The hand of man shows through once again in a major weather catastrophe.

 by Larry Powell
The Green Wattle Creek bushfire moves toward the Southern Highlands township of 
Yanderra, Australia as police evacuate. Dec. 2019.
Photo by Helitak 430.

A new study finds, manmade climate change did, indeed, worsen the bushfires which ravaged much of southeastern Australia late last year and early this year. An international team of seventeen scientists has just concluded, the probability of conditions developing like the ones which kindled the catastrophic blazes “has increased by at least 30% since 1900 as a result of anthropogenic climate change.” 
And that figure could be much higher considering that extreme heat, one of the main factors behind this increase, is underestimated in the models used. The heating of the planet, largely due to human extraction and burning of fossil fuels, has, for some time been shown to be the main factor behind the development of storms that are more intense and frequent than before.

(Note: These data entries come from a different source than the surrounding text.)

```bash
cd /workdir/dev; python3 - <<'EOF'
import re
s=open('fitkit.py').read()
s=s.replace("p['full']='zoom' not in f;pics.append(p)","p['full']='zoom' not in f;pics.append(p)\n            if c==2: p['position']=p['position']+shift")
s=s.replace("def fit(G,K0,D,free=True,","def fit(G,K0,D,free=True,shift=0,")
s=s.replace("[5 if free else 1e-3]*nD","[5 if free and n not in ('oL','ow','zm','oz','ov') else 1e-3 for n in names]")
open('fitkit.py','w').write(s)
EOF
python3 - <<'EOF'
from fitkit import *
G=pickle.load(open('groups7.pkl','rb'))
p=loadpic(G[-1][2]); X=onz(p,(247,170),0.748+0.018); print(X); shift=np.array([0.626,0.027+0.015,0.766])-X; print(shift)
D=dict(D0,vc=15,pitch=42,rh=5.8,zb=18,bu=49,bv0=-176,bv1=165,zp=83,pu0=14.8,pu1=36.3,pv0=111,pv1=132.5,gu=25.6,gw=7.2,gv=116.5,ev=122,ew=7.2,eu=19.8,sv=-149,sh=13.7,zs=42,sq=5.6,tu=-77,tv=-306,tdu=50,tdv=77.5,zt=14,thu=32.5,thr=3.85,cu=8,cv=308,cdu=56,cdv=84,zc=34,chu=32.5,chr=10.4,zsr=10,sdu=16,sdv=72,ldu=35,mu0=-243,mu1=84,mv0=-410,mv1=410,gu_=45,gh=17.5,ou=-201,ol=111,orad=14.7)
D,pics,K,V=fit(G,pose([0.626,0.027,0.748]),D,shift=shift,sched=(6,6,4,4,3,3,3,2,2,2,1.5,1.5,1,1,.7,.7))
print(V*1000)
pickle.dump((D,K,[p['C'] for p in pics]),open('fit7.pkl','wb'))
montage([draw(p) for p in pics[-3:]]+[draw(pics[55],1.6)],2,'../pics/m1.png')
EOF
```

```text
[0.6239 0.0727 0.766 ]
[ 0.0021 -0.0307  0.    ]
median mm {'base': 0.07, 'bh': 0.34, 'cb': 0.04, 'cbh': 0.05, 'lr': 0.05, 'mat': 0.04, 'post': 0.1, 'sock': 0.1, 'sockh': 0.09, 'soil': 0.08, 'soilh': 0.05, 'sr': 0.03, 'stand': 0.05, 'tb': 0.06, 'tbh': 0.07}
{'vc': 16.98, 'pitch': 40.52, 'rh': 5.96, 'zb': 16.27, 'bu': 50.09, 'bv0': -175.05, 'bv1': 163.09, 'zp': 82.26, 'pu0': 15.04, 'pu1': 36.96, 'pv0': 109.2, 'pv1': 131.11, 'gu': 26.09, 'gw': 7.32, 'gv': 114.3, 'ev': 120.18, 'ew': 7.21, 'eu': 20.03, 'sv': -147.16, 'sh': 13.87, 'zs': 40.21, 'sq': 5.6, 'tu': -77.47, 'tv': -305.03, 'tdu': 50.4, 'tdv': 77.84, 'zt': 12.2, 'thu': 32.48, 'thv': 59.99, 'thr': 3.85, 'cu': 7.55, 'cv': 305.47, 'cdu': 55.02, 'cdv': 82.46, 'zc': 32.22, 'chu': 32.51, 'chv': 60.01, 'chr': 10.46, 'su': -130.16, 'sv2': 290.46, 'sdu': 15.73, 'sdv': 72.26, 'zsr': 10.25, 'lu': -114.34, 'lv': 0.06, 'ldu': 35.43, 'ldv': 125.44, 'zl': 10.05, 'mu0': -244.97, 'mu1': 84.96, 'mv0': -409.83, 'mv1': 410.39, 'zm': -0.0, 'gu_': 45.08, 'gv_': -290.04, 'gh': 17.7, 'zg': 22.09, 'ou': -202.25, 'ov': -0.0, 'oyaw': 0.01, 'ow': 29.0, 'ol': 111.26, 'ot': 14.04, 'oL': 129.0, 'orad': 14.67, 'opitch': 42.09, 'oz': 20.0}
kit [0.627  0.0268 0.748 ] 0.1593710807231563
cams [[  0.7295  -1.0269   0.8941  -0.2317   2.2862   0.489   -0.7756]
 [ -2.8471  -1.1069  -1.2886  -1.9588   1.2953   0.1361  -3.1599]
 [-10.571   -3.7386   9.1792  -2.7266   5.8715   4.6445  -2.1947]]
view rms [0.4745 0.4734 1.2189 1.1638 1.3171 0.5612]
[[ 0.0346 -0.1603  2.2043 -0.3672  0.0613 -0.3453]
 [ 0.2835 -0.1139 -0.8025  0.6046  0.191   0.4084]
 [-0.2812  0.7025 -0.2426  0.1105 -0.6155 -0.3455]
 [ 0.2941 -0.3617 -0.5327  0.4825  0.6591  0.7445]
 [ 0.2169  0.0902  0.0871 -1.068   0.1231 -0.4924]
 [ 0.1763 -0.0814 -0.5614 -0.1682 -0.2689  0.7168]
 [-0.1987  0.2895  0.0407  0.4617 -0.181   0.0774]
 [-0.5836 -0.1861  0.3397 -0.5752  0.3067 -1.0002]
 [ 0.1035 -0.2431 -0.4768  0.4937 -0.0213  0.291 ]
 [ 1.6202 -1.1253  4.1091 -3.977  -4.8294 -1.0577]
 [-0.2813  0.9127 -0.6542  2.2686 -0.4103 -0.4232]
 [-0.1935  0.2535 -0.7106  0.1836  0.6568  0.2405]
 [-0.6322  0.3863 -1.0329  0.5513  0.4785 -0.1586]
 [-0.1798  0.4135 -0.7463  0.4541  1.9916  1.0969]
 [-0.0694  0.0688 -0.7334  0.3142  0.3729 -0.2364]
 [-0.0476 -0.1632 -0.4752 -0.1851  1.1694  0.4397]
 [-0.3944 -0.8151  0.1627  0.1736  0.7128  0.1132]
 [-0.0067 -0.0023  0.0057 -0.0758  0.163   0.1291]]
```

Looking to the future, the study predicts, if the temperature rises 2 ºC over 1900 levels, the kind of fire risk which existed during the recent bushfires "will be at least four times more likely." 

Last year was both the hottest and driest in Australia since records began around 1900. Not only were the fires more frequent and intense, they started earlier than usual. They claimed the lives of more than a billion wild animals, thousands of livestock and 34 humans. Almost six thousand buildings were destroyed. And the smoke - which produced air quality hazards some 20 times beyond what were considered levels safe for humans - lingered for months over much of the country.

To quote from the report, "It is well-established that wildfire smoke exposure is associated with respiratory morbidity. Additionally, fine particulate matter in smoke may act as a triggering factor for acute coronary events (such as heart attack-related deaths) as found for previous fires in southeast Australia. Increased bushfire-related risks in a warming climate have significant implications for the health sector."

The research was done by the scientific group, “World Weather Attribution” (WWA). It's a relatively new, international effort to analyze and communicate the possible influences of climate change on extreme weather events.